The second truth is cultural. The audience for the South Bank's classical events was in slow but steady decline: partly thanks to the growth in the record market, and partly, admits Snowman, because too many concerts were mediocre. Ergo: fewer but better concerts, more world music and jazz, and an influx of dance and small-scale opera.

"The QEH is not setting up as a rival to the other theatres in London," says Snowman. "It's part of the network which everyone wants. Small-scale opera is where the action is. The world of the huge symphonic blunderbuss has gone." His architects' plans are ingenious, expanding the foyers, colonising the vast unused roof space, and offering easily manipulable alternatives for dance, opera and music. The auditorium will acquire a new stage, proper wing space, a fly tower, and an orchestra pit.

The Purcell Room will become a rehearsal space, and a new recital hall will be built underground, between the Festival Hall and the river. The Festival Hall itself will be returned by Rogers to its pristine state, with the enthusiastic aid of its original architect, Leslie Martin. And Martin, incidentally, was the young Rogers's professional father-figure. Another wheel comes full circle.

So much for the shells. Perfecting the sound waves within is a very different matter. For acousticians, two things are paramount: the shape of a hall, and the number of people in it. The Festival Hall owes its notoriously dry acoustic to the fact that it's too wide, and contains too many bodies for its size. Bodies absorb sound, just as carpeting does. Since this is a listed building, the acousticians involved in its refurbishment are in for a tricky time.

The acoustics of the QEH are good, and will be made even better thanks to retractable fabric "banners" which will be let down from the roof. To boost audience capacity, boxes may be installed on the side walls: these, oddly enough, will also improve the sound quality.

Robert Harris, the acoustician in charge, explains it all in terms of "cue-ball reflexion": sound bouncing off walls, and down from the undersides of boxes, like rays of light off a mirror. "To get the right clarity, and a sense of spaciousness - a sense of the orchestra being bigger than it actually is - you need it bouncing off the walls within the reverberation- time of the direct sound." The perfect shape for a concert hall - instinctively realised in Germany and Austria in the 19th century - is therefore the shoe-box, with a balcony all round.

Hence the feeble acoustic of the Barbican, a fan-shaped auditorium designed before this piece of ancient wisdom was rediscovered: the sound just leaks away. And hence the abominable acoustics of the Albert Hall, made even worse by its dome. A dome, says Harris with a shudder, is anathema to an acoustician. "It results in a very uneven distribution of sound, too loud in some places, too quiet in others, and in some places produces funny effects." The other problem at the Albert Hall is that, when full, it contains far too many bodies, so the absorption is extreme.

When the Albert Hall's lottery bid was unveiled to the press, no mention was made of its acoustics.
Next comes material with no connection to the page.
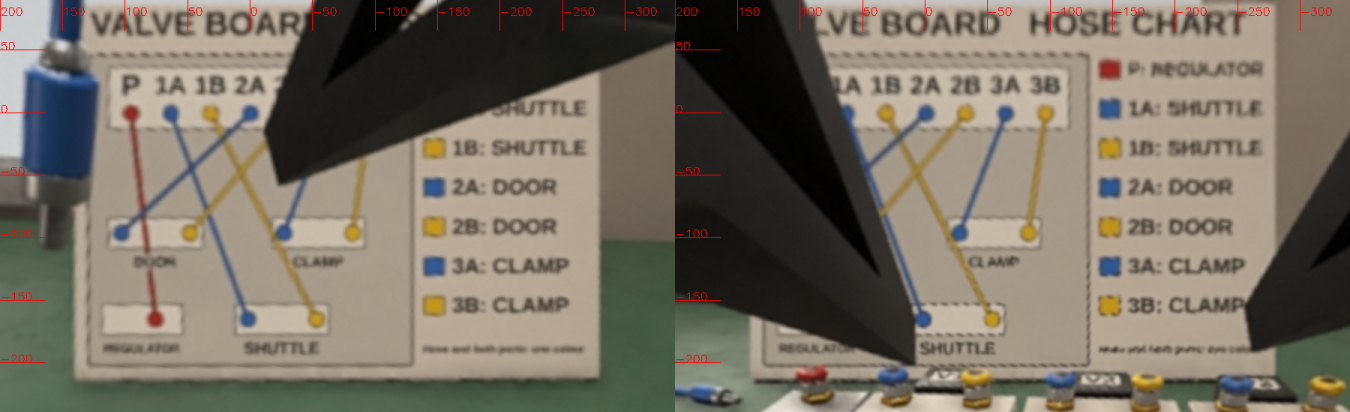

When pressed, a spokesman replied contemptuously that it was "not only a classical music auditorium", and that improving the sightlines for sporting events was at least as important. Acousticians, he said, might be brought in later. Yet this is where, for two solid months each summer, the Proms take place. How very odd.

But the whole situation is odd. When these wonderful metropolitan projects have come to fruition, there still won't be a major London concert hall whose acoustics rival those to be found in Birmingham, Glasgow, Nottingham or Cardiff. And if an operatic blackout does occur, some punters may find they have kicked the operatic habit.